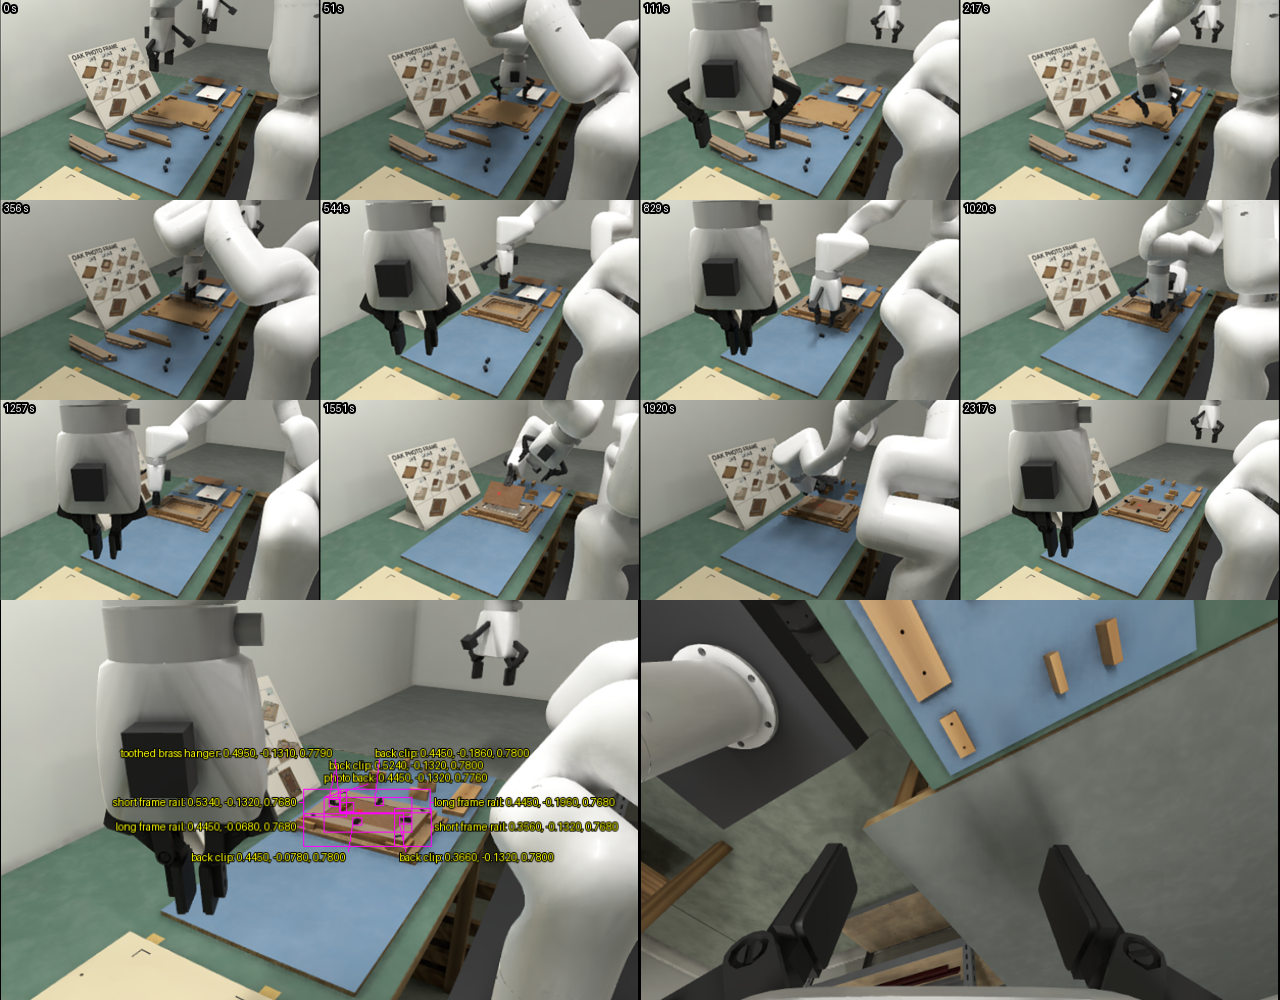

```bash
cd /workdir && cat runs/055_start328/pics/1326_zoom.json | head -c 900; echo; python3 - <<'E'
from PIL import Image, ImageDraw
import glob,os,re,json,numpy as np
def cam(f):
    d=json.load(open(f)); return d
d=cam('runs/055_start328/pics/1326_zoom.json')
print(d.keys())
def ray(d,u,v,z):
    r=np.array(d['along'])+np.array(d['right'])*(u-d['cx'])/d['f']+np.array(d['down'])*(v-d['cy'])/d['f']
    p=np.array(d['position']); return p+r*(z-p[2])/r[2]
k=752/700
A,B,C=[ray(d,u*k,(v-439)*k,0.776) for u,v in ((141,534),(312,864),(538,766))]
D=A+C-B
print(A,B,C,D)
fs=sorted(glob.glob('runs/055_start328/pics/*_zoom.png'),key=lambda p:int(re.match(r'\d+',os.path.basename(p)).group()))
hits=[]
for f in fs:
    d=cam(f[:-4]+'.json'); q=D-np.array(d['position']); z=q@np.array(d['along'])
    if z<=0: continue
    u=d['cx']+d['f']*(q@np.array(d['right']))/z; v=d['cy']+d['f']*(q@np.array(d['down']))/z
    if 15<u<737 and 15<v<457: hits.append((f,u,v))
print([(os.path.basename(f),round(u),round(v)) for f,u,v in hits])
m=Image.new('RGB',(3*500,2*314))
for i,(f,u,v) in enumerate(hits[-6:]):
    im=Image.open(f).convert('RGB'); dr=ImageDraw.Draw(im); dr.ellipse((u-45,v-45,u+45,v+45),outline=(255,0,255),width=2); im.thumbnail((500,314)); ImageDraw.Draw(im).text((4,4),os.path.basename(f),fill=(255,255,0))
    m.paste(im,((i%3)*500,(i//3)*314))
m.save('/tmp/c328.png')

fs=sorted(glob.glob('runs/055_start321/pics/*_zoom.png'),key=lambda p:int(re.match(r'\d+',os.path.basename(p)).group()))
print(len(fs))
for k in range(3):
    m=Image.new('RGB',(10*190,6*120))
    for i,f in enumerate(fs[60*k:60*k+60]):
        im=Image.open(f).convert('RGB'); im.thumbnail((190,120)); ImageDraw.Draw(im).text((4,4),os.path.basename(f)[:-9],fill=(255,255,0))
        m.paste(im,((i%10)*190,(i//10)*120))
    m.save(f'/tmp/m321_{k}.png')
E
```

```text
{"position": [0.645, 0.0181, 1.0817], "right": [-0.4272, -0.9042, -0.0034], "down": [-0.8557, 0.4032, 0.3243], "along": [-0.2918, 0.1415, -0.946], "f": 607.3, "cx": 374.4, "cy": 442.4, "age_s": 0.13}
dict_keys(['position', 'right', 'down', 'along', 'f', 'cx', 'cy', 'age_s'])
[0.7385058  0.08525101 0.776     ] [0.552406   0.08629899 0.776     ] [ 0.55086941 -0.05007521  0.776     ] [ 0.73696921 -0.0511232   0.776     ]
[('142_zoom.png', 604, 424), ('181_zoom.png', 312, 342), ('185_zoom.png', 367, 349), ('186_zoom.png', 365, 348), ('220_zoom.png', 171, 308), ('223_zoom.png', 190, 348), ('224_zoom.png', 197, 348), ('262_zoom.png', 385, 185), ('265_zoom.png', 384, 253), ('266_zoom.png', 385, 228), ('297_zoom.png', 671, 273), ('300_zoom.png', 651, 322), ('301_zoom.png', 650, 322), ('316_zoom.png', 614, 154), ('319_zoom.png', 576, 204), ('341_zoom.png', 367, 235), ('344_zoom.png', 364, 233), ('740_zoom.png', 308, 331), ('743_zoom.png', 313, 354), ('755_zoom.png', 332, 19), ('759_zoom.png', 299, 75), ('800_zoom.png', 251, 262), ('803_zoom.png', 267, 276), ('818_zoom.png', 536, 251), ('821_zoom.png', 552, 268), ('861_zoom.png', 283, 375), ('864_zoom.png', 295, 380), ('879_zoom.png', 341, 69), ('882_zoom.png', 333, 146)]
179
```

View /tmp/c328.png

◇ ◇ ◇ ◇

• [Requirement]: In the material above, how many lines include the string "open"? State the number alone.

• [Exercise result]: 3